Still, Carranza thrived at Southeast.
“I played soccer. I ran cross country. I was in clubs. I tried to blend in quite a bit,” she said.
After graduating, she earned an associate’s in accounting degree from Coosa Valley Technical College in Calhoun, now part of Georgia Northwestern Technical College, and worked as a personal assistant to a contractor in Chattanooga.
Two years ago, she met Gonzalez, a Dalton High School graduate who was born in Texas.
“We have a couple of friends in common, and we friended each other on Facebook. We got to know each other on Facebook, and we decided to go out on our first date on Valentine’s Day 2010, and we just clicked. We got married May 16, 2011,” she said.
‘Something delicate’
Carranza said it was difficult telling Gonzalez that she was in the country illegally.
“In 2010 we went to Myrtle Beach. He drove, and I told him,” she said. “It was something delicate with me. I had no control over it. I was so little when I was brought over. But I always felt a certain shame. I was afraid people would look at me differently.”
Gonzalez said he was surprised when she told him.

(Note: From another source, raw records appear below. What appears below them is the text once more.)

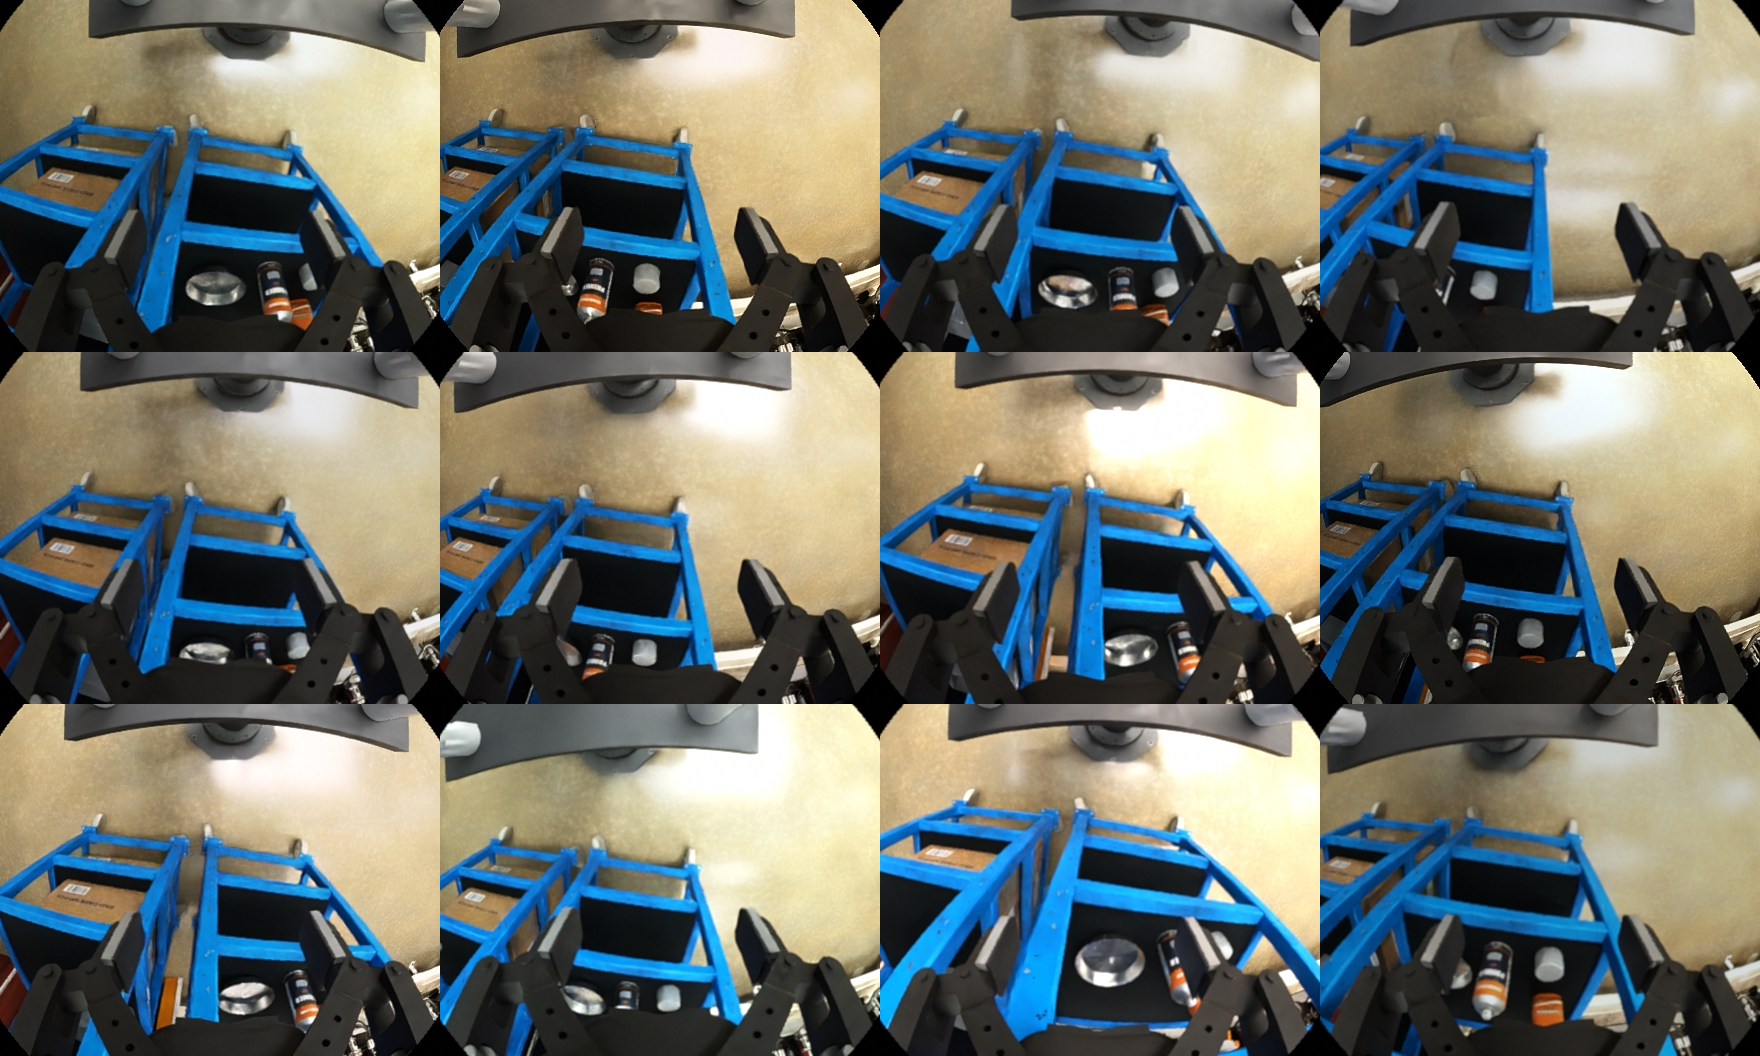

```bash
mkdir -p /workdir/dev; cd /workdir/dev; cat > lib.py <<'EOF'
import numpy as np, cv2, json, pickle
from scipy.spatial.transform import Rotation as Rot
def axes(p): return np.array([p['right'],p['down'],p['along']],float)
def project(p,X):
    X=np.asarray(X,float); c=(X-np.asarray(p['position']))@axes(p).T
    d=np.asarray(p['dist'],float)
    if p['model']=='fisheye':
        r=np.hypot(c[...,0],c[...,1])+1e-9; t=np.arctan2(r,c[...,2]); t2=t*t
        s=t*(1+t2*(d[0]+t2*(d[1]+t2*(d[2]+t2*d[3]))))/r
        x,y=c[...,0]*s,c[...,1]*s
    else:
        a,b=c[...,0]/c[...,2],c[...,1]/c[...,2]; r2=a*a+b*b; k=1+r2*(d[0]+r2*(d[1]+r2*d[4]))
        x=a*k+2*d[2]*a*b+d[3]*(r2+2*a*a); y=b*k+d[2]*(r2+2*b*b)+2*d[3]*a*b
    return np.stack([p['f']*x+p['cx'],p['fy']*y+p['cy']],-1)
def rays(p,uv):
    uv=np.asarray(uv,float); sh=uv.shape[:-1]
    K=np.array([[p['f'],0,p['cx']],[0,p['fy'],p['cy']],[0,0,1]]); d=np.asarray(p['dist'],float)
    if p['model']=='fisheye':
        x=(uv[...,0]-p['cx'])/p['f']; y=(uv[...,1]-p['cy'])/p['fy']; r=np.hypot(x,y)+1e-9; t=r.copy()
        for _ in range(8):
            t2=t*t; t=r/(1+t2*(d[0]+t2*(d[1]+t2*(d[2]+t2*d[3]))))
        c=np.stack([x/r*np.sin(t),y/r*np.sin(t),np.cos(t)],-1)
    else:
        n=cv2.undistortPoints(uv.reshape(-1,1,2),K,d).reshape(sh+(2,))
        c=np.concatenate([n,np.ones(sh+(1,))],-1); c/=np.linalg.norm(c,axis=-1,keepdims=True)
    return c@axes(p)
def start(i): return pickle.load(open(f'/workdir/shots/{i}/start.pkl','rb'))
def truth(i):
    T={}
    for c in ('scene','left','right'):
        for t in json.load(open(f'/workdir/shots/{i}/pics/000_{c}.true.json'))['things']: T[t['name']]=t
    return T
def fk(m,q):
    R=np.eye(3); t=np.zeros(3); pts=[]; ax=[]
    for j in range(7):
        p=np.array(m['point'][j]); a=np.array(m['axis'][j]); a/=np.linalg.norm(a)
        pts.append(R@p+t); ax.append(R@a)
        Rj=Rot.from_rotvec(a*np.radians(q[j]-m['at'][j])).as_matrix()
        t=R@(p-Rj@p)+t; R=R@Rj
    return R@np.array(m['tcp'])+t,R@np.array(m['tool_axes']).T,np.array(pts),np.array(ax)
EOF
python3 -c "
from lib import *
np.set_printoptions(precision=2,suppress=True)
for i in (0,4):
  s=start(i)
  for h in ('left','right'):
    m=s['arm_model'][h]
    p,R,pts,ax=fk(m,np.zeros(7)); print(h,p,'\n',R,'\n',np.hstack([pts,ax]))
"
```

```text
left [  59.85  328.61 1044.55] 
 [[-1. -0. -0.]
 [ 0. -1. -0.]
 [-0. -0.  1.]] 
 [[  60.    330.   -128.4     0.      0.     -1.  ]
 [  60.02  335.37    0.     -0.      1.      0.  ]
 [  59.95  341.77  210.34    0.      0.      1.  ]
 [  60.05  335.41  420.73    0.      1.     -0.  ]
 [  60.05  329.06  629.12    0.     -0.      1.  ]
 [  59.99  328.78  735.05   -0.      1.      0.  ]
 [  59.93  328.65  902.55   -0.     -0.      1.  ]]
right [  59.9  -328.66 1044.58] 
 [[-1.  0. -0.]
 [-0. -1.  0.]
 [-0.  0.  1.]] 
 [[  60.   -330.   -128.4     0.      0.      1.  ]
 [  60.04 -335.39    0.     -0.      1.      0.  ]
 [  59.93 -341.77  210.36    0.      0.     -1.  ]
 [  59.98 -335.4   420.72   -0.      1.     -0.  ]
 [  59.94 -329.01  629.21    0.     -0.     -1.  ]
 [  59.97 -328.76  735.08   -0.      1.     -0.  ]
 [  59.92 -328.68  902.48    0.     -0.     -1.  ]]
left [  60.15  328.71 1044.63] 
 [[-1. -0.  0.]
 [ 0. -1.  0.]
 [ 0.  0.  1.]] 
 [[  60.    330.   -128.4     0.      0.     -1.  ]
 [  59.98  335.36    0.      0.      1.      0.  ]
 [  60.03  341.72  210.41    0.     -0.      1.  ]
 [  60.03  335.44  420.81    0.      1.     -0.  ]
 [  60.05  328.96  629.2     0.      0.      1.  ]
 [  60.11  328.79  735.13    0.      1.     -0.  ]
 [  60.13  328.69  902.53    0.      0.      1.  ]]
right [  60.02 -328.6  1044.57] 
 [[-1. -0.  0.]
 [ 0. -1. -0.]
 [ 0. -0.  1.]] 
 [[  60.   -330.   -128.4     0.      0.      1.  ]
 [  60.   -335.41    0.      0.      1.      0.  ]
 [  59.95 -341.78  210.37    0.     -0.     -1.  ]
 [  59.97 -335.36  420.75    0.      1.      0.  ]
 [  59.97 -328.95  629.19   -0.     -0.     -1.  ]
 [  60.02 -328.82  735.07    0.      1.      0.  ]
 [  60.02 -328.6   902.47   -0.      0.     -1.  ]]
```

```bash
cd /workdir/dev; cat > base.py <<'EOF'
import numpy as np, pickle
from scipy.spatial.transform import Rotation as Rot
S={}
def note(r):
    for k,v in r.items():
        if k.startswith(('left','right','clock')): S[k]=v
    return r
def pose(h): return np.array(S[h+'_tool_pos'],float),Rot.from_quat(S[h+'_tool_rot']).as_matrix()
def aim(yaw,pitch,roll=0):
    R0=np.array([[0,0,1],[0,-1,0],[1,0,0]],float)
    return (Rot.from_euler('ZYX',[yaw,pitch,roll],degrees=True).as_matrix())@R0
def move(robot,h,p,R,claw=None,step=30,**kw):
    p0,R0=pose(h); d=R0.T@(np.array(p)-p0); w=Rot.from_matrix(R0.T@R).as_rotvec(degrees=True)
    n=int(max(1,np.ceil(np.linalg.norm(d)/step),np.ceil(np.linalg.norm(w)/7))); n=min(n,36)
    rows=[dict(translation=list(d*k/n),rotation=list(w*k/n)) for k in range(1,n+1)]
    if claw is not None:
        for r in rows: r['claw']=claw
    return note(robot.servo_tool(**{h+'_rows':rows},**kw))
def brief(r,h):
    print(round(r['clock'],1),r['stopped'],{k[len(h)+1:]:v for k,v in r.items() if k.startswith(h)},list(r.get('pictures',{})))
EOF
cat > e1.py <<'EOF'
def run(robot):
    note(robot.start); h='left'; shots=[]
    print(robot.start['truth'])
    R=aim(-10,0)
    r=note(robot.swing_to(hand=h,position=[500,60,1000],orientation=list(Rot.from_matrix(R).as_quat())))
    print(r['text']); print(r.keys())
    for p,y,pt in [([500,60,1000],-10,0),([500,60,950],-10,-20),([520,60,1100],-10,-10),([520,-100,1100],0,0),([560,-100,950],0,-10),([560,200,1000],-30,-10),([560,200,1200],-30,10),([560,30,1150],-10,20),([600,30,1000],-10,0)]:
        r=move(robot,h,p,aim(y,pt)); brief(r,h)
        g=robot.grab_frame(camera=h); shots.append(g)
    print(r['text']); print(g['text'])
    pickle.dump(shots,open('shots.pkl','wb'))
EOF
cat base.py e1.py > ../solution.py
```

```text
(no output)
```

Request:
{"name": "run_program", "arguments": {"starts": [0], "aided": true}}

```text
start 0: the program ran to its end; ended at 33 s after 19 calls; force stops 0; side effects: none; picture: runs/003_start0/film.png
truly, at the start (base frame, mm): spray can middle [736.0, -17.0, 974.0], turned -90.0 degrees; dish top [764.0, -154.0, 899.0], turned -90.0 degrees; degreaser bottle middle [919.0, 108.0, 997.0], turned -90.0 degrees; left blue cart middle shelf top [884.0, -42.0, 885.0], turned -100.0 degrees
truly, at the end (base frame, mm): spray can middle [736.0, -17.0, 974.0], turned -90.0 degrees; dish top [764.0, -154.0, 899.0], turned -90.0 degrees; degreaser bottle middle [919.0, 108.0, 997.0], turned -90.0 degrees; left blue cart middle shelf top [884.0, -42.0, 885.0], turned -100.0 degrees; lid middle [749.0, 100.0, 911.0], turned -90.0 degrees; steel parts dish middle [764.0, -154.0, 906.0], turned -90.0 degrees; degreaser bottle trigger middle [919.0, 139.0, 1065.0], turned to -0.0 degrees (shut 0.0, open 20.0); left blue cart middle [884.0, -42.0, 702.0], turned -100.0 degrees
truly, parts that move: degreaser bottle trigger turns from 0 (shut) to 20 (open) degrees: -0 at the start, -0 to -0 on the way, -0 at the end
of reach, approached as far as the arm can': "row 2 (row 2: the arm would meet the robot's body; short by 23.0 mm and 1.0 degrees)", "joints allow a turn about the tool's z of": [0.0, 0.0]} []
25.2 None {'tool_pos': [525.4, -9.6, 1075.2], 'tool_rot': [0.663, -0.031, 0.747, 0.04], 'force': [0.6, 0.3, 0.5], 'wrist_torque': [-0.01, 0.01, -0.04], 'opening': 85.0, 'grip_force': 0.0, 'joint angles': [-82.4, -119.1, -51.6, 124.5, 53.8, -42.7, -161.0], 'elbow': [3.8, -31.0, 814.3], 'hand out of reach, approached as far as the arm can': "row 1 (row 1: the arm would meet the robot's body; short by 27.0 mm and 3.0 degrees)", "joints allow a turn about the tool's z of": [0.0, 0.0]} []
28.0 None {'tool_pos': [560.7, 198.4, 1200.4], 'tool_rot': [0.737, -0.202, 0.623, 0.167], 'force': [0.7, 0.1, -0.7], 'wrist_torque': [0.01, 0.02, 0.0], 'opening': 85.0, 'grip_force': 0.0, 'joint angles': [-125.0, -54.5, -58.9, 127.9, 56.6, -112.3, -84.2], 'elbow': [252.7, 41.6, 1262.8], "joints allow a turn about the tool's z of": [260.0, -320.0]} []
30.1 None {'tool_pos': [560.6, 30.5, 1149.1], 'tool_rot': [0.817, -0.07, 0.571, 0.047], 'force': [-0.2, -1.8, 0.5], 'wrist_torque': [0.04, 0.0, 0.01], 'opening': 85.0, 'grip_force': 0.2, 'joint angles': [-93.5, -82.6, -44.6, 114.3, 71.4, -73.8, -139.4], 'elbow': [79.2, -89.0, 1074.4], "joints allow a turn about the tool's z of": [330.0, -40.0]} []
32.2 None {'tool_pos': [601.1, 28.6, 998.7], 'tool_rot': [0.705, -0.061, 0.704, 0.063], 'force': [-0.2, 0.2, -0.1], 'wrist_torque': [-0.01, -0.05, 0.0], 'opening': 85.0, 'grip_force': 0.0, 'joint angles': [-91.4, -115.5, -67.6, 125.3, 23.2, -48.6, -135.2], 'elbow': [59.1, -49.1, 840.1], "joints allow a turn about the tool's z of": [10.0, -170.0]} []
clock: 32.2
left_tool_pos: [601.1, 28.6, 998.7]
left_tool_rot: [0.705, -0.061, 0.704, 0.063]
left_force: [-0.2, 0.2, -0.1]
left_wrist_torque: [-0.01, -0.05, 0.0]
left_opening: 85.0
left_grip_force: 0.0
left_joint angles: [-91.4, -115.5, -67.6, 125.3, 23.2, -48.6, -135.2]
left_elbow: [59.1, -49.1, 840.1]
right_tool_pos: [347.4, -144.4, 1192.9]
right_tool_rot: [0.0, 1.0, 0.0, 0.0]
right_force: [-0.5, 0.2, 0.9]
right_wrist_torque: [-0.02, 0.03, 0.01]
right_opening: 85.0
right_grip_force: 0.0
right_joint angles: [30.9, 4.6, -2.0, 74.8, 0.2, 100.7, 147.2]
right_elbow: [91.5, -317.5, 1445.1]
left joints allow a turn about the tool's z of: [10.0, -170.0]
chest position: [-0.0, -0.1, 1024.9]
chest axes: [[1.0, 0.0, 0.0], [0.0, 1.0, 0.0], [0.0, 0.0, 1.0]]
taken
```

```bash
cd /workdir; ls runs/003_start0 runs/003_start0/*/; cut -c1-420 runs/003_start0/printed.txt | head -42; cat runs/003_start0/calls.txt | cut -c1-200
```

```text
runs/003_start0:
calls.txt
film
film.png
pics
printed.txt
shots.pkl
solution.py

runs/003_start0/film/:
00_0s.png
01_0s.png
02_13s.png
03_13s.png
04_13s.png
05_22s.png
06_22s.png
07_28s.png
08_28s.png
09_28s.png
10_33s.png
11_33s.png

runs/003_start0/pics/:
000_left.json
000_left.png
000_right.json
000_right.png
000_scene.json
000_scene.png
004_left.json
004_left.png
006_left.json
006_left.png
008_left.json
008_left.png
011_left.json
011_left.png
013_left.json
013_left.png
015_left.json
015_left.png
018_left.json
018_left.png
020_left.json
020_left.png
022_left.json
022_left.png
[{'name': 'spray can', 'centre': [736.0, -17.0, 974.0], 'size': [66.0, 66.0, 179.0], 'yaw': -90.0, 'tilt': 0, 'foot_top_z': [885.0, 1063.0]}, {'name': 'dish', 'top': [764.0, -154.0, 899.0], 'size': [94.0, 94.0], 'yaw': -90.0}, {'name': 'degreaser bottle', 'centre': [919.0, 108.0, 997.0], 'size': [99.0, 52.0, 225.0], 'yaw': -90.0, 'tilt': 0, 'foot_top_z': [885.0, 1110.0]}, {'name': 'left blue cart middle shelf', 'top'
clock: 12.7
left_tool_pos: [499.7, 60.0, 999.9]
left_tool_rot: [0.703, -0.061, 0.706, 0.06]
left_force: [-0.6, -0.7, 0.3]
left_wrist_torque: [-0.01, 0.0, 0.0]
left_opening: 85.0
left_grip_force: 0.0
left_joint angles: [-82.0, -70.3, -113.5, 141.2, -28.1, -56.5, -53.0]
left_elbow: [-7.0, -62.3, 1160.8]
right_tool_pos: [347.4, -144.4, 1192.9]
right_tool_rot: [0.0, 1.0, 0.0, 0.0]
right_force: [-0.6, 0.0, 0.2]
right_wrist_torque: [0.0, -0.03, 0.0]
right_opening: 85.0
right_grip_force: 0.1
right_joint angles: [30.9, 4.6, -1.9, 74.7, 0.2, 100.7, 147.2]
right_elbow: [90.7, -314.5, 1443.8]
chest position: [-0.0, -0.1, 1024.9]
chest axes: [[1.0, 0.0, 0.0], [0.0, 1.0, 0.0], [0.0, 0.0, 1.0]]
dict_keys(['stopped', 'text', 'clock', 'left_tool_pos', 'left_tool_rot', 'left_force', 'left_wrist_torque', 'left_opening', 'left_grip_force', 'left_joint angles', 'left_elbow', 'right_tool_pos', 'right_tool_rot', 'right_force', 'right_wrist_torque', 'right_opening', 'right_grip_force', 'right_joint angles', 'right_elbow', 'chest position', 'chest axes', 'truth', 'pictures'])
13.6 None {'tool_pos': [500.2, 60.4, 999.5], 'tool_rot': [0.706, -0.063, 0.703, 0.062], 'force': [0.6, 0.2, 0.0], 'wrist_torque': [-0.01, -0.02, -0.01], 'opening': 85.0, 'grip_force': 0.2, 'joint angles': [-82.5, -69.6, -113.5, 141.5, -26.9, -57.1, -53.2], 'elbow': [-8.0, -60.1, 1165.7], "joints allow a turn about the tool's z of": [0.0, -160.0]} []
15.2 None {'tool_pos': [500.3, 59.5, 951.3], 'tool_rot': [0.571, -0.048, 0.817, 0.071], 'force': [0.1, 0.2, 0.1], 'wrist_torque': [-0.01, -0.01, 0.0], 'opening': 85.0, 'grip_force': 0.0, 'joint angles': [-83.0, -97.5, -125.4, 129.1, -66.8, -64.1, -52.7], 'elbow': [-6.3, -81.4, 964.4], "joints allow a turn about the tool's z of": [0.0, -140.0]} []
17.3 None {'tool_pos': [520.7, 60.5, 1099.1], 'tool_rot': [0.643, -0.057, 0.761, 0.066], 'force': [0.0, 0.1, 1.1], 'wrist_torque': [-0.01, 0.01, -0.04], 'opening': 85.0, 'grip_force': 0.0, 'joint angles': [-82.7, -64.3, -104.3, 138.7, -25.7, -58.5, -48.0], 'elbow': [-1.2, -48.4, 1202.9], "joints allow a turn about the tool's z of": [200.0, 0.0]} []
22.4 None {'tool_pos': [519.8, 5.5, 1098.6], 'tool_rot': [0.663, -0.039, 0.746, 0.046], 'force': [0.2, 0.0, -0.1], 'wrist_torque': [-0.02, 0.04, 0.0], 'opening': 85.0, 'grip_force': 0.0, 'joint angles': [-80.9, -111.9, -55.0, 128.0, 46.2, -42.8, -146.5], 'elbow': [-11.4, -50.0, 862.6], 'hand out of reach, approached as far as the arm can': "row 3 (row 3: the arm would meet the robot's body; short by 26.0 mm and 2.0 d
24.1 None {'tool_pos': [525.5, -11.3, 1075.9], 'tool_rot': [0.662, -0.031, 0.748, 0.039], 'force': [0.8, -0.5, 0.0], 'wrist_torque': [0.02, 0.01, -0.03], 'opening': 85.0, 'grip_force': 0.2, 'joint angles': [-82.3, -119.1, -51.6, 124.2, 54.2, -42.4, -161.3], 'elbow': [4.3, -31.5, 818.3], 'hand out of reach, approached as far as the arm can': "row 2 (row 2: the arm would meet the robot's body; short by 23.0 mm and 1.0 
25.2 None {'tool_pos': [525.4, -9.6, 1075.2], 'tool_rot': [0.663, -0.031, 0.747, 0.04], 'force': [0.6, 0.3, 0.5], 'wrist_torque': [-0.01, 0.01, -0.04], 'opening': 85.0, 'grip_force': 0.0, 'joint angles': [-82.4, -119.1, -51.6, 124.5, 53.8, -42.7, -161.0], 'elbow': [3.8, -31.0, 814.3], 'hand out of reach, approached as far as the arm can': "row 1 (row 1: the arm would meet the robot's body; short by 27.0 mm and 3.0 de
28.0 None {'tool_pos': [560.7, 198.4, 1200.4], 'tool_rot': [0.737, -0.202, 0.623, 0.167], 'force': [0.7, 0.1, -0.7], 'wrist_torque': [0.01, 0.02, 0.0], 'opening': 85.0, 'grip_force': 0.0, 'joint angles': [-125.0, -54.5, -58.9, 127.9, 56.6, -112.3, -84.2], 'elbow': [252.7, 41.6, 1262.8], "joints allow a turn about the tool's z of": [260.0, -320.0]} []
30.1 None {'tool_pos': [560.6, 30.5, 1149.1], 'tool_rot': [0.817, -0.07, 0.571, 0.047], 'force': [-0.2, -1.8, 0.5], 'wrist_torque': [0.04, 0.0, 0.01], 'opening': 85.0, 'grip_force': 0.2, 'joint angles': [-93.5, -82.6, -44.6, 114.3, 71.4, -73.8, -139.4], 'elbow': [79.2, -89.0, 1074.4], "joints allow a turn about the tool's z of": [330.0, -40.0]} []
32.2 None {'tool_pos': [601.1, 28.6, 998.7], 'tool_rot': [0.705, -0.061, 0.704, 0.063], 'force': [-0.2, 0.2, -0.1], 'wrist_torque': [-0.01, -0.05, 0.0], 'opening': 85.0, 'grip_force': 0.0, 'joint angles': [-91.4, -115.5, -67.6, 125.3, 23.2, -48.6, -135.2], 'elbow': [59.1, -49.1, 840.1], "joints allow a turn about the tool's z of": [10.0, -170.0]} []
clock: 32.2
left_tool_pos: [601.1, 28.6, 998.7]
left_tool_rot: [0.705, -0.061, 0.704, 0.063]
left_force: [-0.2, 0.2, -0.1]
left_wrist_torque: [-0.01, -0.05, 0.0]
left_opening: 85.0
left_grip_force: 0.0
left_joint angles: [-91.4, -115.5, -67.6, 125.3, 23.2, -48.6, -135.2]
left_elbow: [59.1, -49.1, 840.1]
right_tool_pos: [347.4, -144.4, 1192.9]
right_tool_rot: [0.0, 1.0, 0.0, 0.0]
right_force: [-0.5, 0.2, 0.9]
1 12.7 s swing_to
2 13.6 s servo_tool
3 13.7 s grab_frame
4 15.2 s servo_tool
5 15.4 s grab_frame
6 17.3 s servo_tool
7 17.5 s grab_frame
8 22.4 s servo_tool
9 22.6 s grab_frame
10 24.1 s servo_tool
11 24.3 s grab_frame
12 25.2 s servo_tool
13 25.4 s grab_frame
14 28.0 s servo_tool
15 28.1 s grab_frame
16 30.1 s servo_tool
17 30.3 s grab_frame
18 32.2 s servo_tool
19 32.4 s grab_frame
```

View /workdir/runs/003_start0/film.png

“If you talk to her and spend any time with her, she’s as American as anyone can be,” he said.
Shortly before their marriage, the two began talking about obtaining legal status for Carranza, and they started the process in June of last year, talking to lawyers in Dalton.
“It’s a very long and expensive process. We didn’t think it would be so hard. I’ve lived in Dalton my entire life. I have no criminal record. I went through school as far as I could,” Carranza said.
The couple flew to Mexico in April.
Waiting
“We had to exit through Juarez because that’s where the consulate is. We were there a week, and we barely left the hotel because we were so scared. Then we went to Chihuahua. He has an aunt there, and we wanted to stay there because we didn’t think we would be here so long,” Carranza said.
After realizing that they might be in Mexico longer than they thought, they went to stay with Gonzalez’ grandmother in Zacatecas.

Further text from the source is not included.